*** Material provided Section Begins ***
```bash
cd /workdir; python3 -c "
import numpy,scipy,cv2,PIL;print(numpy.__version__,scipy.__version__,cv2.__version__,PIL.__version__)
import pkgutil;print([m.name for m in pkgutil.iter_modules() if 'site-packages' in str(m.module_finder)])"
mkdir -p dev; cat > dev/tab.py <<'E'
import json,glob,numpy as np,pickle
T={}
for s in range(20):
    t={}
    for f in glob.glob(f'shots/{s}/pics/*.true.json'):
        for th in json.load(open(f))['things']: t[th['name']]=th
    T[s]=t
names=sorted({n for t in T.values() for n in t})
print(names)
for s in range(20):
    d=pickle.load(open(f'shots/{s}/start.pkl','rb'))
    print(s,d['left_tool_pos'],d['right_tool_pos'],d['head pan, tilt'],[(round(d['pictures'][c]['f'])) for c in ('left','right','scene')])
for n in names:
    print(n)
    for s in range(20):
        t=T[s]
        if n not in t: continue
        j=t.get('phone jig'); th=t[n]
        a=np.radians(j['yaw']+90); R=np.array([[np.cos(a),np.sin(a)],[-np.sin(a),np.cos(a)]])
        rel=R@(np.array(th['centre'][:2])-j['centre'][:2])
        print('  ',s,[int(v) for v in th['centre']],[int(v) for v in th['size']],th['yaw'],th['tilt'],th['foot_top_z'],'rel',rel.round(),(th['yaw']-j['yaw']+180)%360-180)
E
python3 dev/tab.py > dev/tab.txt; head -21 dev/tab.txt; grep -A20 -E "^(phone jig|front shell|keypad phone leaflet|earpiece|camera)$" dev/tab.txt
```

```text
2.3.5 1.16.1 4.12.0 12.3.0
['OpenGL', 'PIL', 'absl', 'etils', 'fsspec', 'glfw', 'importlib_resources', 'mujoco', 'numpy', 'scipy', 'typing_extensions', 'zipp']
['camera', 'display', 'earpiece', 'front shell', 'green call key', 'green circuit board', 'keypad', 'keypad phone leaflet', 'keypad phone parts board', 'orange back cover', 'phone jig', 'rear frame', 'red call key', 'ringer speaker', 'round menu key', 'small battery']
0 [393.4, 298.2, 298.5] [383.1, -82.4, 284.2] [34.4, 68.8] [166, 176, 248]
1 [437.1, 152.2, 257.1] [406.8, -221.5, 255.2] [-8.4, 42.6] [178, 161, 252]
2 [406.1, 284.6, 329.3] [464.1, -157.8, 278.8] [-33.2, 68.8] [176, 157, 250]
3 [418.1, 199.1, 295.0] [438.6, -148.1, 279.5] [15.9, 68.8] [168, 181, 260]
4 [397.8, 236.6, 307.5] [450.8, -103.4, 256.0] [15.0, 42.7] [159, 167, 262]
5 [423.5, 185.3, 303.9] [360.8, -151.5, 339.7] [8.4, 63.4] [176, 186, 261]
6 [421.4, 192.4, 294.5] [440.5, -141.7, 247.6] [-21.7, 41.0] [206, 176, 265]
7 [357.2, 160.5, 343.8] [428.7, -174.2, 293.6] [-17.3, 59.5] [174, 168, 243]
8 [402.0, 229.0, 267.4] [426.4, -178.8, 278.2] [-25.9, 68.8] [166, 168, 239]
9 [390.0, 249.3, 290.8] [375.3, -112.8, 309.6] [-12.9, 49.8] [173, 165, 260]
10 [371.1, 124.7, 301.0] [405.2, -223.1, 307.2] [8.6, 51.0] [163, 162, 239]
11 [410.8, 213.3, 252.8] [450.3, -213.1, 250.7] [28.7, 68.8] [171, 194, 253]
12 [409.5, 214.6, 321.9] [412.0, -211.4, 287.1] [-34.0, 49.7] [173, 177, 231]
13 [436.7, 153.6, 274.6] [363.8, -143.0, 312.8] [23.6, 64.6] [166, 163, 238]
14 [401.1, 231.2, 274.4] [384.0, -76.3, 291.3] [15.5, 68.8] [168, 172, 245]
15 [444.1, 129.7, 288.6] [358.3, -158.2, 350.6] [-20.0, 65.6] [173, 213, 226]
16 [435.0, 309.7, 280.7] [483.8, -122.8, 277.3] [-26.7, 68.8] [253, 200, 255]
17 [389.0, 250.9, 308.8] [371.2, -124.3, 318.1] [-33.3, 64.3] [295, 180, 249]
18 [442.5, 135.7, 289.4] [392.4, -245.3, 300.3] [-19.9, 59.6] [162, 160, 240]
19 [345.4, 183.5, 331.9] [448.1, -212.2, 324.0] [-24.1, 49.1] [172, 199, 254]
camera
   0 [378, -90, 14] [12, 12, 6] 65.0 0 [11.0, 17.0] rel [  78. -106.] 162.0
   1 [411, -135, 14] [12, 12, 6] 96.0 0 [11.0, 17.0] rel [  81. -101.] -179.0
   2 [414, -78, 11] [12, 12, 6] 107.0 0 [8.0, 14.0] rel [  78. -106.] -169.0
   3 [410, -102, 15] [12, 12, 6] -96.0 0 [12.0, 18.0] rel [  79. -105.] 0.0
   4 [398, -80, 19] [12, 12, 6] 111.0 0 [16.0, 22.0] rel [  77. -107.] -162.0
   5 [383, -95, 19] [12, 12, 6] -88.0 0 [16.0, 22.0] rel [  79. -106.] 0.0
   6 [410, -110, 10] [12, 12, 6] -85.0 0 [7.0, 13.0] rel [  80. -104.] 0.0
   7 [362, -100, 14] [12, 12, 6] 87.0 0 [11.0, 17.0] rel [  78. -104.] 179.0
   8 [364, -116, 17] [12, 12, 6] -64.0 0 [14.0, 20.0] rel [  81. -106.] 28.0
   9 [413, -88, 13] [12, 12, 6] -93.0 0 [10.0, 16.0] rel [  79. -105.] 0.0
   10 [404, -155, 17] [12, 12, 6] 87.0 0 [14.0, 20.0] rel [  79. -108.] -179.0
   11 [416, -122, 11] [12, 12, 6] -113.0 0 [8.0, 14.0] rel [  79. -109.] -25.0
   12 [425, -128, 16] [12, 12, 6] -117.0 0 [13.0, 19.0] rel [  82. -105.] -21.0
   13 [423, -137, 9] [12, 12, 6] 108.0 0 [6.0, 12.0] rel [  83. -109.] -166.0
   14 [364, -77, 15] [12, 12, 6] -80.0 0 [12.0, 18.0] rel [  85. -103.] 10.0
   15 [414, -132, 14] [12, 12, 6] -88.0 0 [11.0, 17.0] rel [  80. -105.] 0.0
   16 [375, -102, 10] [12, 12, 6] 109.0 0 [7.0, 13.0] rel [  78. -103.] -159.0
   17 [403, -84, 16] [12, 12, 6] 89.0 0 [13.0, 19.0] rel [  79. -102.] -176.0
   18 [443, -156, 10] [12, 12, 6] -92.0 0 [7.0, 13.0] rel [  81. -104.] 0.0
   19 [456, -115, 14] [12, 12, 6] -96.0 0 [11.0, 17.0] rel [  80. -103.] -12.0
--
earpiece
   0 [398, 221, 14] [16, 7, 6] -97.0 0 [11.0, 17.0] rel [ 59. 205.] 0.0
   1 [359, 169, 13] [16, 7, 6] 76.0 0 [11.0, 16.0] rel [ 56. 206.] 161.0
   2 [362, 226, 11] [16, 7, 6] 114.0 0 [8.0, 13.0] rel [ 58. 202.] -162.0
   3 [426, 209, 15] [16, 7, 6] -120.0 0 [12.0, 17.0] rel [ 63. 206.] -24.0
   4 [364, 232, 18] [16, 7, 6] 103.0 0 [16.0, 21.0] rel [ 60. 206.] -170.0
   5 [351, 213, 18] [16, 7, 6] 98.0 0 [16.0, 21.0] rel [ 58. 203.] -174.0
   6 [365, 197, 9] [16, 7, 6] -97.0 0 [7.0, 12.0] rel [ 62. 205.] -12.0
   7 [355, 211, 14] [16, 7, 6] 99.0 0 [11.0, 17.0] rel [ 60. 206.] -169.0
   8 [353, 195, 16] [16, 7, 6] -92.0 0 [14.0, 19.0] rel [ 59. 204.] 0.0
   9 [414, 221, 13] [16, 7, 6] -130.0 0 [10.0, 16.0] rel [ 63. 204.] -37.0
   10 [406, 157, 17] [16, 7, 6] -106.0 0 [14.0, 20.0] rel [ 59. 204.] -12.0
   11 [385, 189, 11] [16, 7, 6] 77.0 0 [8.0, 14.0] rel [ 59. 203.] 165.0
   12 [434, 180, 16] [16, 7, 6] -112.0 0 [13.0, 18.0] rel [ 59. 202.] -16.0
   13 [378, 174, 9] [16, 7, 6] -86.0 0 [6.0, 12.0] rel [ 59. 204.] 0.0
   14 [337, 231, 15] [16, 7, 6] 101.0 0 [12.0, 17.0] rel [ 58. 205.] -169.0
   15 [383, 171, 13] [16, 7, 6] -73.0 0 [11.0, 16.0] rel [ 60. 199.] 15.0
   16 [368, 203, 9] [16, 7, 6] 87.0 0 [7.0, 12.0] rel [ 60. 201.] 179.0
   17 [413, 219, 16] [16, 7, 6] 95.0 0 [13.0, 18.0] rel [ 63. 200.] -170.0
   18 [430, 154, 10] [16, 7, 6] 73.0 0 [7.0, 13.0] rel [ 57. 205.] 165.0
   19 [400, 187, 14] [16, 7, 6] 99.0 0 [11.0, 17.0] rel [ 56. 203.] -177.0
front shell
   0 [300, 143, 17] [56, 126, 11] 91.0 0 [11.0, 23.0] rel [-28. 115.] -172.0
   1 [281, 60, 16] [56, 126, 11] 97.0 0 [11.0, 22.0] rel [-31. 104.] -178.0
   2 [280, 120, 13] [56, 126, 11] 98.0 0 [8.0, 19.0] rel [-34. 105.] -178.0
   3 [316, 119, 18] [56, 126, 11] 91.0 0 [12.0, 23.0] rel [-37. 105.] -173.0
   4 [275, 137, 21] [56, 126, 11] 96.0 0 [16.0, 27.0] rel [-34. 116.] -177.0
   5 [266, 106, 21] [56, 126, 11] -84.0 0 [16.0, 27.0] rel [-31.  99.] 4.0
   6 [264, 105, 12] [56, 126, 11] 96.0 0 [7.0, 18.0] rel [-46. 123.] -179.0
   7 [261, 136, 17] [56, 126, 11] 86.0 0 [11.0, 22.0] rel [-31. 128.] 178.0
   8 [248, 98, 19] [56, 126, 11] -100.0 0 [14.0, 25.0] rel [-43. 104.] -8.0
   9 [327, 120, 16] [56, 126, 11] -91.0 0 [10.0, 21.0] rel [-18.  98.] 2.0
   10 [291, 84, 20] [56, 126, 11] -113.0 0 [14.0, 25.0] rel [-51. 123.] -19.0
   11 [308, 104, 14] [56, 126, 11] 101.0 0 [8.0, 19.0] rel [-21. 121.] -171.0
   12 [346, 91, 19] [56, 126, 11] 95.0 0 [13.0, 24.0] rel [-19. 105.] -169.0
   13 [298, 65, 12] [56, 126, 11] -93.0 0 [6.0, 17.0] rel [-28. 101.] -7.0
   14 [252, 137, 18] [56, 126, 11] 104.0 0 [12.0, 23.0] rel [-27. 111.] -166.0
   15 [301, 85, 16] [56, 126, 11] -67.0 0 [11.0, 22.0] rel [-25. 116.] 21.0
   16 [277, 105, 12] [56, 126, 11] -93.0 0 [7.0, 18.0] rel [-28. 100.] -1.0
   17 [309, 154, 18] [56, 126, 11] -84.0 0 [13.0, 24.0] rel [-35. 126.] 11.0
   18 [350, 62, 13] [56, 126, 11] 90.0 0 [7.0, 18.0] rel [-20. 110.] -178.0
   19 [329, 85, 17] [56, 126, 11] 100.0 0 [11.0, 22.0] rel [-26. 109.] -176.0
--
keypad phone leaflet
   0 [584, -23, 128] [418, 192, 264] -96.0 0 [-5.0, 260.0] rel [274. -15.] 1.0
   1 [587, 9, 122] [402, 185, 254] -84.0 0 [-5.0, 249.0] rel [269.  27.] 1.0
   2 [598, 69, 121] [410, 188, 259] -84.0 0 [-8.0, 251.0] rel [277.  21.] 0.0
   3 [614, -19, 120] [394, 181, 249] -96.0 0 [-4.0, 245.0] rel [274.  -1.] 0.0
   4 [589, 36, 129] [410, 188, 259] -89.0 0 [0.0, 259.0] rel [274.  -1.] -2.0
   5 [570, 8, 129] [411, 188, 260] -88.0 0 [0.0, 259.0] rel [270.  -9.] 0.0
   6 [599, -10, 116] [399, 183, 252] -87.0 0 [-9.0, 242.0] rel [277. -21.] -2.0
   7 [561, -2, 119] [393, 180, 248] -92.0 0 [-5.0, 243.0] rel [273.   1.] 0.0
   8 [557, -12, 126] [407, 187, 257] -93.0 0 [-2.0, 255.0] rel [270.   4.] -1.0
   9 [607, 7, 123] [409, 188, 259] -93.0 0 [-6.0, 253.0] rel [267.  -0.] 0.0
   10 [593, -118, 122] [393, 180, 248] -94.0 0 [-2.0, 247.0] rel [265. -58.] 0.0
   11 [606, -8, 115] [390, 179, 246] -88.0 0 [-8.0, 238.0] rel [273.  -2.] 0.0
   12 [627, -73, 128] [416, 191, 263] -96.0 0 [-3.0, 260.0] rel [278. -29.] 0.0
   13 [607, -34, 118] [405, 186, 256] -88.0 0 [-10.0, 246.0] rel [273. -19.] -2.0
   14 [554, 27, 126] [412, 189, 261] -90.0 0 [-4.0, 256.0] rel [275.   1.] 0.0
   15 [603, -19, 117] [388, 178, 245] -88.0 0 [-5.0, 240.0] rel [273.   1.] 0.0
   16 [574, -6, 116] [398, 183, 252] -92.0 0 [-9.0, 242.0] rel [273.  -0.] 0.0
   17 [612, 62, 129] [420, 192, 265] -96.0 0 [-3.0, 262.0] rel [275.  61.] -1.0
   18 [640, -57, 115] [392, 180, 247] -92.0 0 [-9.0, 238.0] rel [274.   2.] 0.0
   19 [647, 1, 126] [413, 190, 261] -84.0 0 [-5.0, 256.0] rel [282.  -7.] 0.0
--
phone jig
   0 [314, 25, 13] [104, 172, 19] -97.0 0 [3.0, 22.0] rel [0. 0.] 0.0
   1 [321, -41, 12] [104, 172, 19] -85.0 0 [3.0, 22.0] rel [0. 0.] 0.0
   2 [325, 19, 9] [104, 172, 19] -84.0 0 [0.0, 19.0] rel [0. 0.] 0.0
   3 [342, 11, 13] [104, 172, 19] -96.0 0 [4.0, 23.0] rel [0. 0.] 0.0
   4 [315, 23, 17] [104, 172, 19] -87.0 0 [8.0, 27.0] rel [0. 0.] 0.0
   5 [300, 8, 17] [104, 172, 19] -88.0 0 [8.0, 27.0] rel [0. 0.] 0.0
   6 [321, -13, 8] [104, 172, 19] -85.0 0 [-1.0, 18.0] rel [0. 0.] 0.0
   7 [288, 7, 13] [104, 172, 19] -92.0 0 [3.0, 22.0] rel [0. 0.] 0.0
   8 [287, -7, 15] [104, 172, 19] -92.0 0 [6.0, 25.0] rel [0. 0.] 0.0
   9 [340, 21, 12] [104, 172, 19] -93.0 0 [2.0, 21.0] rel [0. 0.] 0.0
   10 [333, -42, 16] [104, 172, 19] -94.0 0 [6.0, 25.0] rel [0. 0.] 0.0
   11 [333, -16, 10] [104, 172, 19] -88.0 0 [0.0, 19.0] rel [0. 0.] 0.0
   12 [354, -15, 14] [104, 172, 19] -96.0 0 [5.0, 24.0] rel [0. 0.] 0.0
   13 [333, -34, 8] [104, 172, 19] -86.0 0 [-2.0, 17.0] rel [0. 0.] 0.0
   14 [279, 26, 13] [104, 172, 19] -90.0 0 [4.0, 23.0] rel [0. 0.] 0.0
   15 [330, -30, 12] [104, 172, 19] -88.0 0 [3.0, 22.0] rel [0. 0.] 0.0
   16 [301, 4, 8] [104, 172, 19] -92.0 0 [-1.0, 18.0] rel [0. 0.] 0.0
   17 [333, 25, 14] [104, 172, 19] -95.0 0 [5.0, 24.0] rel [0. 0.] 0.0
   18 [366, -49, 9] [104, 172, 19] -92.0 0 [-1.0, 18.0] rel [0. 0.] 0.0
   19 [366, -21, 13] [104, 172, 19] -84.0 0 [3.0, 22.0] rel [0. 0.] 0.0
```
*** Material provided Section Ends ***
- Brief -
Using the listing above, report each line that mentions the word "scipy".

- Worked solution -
import numpy,scipy,cv2,PIL;print(numpy.__version__,scipy.__version__,cv2.__version__,PIL.__version__)
['OpenGL', 'PIL', 'absl', 'etils', 'fsspec', 'glfw', 'importlib_resources', 'mujoco', 'numpy', 'scipy', 'typing_extensions', 'zipp']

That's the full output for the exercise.